Вот меж ними впервые это новое слово. Павел чувствует, что, может быть, говорить его было не надо, но он сам захвачен, он не владеет собой, словно громадное, зацепившее его колесо паровоза влечет за собою, и тащит, и поднимает; и вот хруст костей слышится под его тяжкой пятою, и размолотая, окровавленная, распластывается на железном пути жизни его душа.

— Я не сказал «любви», — взволнованно оправдывается Павел.

А она уже встала, ее руки дрожат, голова качается точно в смертельной усталости, лицо она прячет, она идет с бульвара прочь.

— Я должна идти, мне пора, уже поздно, — лепечет Тася, как дитя.

И, холодея от страха, Павел идет вслед за нею и слабо касается рукава ее шубки, точно пытаясь удержать, а она все идет, и он слышит ее неровное дыхание, и в безмерном отчаянии клянет себя за нежданное слово; а вот у подъезда, против самой двери, она останавливается и обращает к нему свое белое, точно политое лунным светом, лицо.

— Слушайте, — говорит она, почти шепчет и порывисто дышит. — Слушайте, я никогда не могла и представить себе, чтобы вы… чтобы вы так могли… ко мне… Молчите и слушайте, я говорю об этом единый раз в жизни; я не могла и думать, что вы могли так… Но если бы я подумала… — Голос ее почти неслышен, может быть, еще и потому, что в стеклянной раме уже показалось заспанное лицо швейцара. — Если б я могла так о вас подумать, я…

Ее руки двинулись, как утомленные крылья, и сейчас же бессильно упали; Павел двинулся к ней, так много сказавшей, с загоревшимся преображенным лицом, но ее уже нет, она за дверью, и видно, как мозолистая рука швейцара гасит в передней свет.

 

 

Павел не спит всю ночь, его бьет лихорадка, зубы его стучат, надо стиснуть их до боли в челюстях, надо держаться изо всей силы за брусья кровати, чтобы умерить нервную дрожь.

«Если бы я могла так о вас подумать…» — вот что сказала она, его Тася, и это не сон, а явь, он видел ее померкшие глаза, слышал дрожание голоса. «Если бы я могла так о вас подумать…» Разве было это не признание в любви; она не верила любви Павла, она не думала, что он был способен на такую любовь, но если «бы она могла подумать, не было бы этого страшного, не было бы этой бездны, поднявшейся перед ним.

Она любила его, вихрь радости проносится по душе Павла.

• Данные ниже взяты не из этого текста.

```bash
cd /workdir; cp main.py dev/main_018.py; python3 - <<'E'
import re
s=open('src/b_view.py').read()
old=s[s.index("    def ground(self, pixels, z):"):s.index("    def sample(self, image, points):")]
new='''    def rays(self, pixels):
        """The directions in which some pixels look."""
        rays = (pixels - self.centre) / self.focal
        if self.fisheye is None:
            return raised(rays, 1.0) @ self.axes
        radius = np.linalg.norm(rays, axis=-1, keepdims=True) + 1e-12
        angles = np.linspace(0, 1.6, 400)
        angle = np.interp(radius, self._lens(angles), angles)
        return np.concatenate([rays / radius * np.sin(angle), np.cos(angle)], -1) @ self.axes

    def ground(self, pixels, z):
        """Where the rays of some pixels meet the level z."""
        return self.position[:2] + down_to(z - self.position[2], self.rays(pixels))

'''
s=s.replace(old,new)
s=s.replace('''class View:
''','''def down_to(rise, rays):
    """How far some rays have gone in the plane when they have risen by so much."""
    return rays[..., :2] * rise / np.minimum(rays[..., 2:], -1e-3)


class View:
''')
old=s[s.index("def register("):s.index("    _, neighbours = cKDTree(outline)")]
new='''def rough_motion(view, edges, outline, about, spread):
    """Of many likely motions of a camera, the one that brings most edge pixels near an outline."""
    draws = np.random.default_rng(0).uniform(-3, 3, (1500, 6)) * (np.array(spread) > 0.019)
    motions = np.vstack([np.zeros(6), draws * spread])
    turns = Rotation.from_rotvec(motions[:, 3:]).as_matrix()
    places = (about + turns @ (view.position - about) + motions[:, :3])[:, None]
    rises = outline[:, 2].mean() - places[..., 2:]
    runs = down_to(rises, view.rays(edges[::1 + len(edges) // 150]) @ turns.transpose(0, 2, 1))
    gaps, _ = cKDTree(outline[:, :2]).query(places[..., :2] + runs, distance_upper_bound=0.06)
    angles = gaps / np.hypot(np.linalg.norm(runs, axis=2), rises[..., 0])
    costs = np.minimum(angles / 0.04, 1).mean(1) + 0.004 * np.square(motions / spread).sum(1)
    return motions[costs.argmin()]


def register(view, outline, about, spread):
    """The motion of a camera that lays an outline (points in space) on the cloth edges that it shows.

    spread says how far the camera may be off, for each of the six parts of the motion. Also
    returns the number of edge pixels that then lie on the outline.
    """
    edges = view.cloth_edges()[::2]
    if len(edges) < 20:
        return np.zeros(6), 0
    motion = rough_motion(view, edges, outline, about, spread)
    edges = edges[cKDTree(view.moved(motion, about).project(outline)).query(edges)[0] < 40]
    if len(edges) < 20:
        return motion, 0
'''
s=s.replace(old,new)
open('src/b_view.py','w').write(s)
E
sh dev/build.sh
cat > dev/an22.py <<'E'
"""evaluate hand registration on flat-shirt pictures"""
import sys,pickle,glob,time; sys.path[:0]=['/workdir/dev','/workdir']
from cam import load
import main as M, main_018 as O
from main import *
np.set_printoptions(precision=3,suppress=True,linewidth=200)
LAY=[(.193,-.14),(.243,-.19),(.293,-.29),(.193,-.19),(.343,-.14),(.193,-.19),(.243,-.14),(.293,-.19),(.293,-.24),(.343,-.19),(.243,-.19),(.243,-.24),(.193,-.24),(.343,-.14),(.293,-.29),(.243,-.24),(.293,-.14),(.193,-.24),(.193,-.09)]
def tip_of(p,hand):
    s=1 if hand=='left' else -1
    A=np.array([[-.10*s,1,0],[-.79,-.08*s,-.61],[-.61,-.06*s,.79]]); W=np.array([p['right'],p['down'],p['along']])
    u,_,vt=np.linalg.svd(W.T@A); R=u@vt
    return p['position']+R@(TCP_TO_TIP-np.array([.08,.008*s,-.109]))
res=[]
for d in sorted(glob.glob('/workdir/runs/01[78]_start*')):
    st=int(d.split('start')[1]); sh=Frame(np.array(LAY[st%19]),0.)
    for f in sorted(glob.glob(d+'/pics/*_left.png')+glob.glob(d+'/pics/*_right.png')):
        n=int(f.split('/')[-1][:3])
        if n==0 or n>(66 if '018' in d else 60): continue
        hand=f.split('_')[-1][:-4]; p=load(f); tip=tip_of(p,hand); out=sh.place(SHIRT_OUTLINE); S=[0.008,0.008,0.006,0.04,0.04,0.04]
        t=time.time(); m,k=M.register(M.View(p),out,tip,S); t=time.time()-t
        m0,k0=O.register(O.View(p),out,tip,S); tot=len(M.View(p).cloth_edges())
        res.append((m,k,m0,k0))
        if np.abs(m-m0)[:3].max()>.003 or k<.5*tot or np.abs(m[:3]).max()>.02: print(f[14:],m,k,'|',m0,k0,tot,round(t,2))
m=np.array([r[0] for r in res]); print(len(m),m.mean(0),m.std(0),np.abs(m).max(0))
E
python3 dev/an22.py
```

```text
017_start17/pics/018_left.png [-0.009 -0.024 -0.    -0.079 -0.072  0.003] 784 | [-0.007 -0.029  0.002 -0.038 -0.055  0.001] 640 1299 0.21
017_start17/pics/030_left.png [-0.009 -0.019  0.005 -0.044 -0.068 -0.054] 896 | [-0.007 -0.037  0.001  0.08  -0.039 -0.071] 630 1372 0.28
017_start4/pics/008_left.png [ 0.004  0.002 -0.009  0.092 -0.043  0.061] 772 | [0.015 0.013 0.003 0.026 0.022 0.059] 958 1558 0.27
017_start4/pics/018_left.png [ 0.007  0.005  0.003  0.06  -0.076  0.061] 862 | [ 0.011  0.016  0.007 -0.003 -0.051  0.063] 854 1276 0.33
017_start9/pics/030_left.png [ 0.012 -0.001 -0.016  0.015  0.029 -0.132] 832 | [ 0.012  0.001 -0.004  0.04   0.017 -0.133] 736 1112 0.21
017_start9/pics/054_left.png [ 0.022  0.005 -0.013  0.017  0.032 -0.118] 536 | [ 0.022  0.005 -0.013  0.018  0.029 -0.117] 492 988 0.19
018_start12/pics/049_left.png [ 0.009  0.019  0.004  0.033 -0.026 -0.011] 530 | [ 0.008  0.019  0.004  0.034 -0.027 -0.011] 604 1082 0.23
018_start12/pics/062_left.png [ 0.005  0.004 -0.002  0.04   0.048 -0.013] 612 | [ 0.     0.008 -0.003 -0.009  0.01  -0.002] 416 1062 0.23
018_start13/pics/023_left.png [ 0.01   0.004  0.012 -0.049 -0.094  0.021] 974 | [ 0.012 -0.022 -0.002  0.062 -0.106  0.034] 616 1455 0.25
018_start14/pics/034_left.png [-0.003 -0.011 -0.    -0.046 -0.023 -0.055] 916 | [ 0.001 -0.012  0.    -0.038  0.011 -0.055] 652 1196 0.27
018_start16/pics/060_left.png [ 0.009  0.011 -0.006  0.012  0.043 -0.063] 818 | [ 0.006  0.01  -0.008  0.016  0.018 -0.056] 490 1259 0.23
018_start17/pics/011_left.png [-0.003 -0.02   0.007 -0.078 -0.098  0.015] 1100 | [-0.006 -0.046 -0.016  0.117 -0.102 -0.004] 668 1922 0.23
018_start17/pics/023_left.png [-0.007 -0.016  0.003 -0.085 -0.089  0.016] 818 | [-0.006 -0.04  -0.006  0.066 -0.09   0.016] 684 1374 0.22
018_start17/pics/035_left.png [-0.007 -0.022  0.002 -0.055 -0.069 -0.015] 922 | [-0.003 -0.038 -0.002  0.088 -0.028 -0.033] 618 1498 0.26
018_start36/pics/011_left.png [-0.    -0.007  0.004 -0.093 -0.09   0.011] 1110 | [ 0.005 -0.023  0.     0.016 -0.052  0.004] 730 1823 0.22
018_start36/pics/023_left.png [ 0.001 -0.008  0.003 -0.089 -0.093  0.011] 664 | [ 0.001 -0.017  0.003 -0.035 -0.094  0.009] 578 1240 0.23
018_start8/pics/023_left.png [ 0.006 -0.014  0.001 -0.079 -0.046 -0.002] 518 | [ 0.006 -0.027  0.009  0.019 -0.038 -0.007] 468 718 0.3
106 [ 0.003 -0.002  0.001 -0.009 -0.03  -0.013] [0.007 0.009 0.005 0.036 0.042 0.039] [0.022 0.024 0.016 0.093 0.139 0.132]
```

Она любила и любит, она принадлежит ему, это она посылала ему напоминания-предостережения, она звала его, призывала его к себе на помощь, заклинала его спасти ее, а он не внял этим призывам, и вот он, не Тася, а он погубил их жизни.

И вот горький вихрь проносится по его ужаснувшейся душе. Что же из того, что его любит Тася: все равно, она принадлежит другому, ее душа и тело во власти чужого человека, эта власть продолжится до конца их жизни, нет силы человеческой, чтобы власть эту отменить.

«И все-таки она любит!» — вновь сладким потоком врывается в сознание. Она любит, она любила и любит, она не чужая, его мечтания о любви единой не фантазия, не бредни, а явь, она, любовь и мечта его, в самом деле живет на земле этой осенью такого-то года, это можно установить хронологически, — она живет и любит, любит десяток лет безостановочно, неотменно, любит по первому внушению чувства, неотменяемой, неизживаемой первой любовью, конец которой не кладет даже смерть.

И вот как случилось оно, как открылось странно и случайно, надо же было выйти Павлику на улицу этой пустой ноябрьской ночью, чтобы услышать то, от чего жизнь его сразу получает иное направление и смысл, он любим, он любит, у него есть цель жизни, у него…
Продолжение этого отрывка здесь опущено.